Cheiron gestured for Zach to roll down the window. “So where are you coming back from?”
“My—my son Teddy, I had to go out and get asthma medicine for him, what’s this about? I have the medicine here—” He held up the Walgreens bag.
Cheiron advanced to the car window and looked at it. “I’ll give this to your wife. You wait here.”
Harold returned and brought Tiff, who was holding Teddy (breathing easily now), and leading Noah by the hand; he was fresh from sleep, dragging his stuffed dog with him.
“She was scrubbing down her medicine cabinet,” Harold said, “like trying to get rid of some kind of germs or something, and inside, they have boxes and boxes of inhalers, which have all rotted, and he’s got a neat little workshop down there where he was building some kind of electronic gadget, it looks like, probably a lot of them, to judge by all the parts he had and the little jigs and marked breadboards. And he came in at about four thirty yesterday morning. And their walls are practically papered with The Earth Is The Lord’s posters. Now, on Good Morning America , they said the things to watch out for were people who came and went at unusual hours yesterday, people whose hobbies seemed to include home laboratories, Green types, and people who seemed to be having troubles with weird germs. I vote that this family ought to go talk to the sheriff; any other votes?”

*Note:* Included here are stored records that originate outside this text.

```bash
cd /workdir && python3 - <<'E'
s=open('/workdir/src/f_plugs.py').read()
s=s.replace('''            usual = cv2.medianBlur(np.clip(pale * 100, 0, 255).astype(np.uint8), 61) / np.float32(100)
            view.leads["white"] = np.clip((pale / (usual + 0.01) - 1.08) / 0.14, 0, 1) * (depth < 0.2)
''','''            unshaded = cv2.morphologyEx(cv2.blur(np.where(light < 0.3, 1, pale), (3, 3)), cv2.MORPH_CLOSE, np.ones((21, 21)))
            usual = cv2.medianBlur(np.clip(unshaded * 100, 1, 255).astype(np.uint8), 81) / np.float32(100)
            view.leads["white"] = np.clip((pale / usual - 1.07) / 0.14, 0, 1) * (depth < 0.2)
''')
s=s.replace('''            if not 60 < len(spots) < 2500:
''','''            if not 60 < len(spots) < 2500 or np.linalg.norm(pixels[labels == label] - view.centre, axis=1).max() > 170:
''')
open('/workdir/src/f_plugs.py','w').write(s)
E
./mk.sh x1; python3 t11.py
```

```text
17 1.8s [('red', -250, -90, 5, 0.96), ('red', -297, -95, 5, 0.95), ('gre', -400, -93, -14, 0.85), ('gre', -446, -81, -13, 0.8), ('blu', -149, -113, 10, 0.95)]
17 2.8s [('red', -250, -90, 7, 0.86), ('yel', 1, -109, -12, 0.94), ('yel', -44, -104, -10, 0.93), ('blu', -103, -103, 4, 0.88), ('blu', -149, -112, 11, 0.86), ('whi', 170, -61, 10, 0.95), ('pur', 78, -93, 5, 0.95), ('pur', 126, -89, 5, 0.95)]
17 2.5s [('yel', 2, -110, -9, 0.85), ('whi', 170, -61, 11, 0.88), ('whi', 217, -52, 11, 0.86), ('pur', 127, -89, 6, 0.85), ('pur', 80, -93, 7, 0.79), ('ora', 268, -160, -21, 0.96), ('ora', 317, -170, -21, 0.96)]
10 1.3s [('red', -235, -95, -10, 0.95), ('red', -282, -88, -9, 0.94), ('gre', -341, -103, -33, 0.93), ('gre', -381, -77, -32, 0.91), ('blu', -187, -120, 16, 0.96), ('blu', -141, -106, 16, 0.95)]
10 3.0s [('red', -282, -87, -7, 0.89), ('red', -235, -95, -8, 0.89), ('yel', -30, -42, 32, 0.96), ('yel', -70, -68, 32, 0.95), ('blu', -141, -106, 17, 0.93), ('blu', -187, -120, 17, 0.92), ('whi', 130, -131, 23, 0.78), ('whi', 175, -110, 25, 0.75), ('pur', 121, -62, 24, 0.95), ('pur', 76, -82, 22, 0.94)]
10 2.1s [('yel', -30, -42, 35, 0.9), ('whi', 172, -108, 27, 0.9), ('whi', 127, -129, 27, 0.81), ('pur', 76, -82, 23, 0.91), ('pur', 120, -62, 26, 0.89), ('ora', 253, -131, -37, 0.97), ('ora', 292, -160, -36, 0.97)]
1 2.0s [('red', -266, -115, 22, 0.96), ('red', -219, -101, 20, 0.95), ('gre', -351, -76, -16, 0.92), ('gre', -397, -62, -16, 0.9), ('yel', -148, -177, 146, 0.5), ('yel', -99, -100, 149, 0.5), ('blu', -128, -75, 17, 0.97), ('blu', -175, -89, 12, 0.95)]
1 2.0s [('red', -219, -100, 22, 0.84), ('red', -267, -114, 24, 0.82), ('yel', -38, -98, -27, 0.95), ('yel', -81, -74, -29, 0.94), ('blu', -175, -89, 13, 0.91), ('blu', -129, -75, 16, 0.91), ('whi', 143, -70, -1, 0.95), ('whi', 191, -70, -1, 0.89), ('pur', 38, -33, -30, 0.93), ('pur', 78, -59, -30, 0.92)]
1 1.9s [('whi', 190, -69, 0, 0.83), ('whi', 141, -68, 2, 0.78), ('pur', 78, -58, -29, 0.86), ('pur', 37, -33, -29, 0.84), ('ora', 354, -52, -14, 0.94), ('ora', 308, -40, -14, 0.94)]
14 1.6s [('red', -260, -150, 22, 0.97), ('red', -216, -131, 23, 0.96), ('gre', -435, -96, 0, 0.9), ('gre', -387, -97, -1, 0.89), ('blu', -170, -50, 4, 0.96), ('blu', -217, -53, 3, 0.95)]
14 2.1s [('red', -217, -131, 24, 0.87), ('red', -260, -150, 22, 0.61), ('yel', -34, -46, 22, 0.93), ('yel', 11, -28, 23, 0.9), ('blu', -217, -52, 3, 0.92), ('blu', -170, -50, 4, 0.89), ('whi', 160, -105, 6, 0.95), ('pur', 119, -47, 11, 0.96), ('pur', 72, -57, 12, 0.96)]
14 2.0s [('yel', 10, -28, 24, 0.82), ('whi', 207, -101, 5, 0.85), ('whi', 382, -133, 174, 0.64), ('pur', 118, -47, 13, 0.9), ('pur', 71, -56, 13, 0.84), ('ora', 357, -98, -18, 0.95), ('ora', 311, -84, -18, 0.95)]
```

It was unanimous; Zach and Tiff didn’t get votes. Shortly they were all piled into the back of Cheiron’s panel truck, rolling slowly through the street. Cheiron’s wife drove; Cheiron sat, the shotgun held across his chest, in back with Zach and his family. “You’re lucky we like you around here, and you have kids we’d rather not hurt,” Cheiron said to them, apropos of nothing. “They’re asking people to go to the cops with suspected Daybreakers but there’s all kinds of stories about people taking the law into their own hands. Naturally since it’s mainstream media reporting, they’re worrying more about vigilantes getting out of hand than about what you Daybreak bastards have already done.”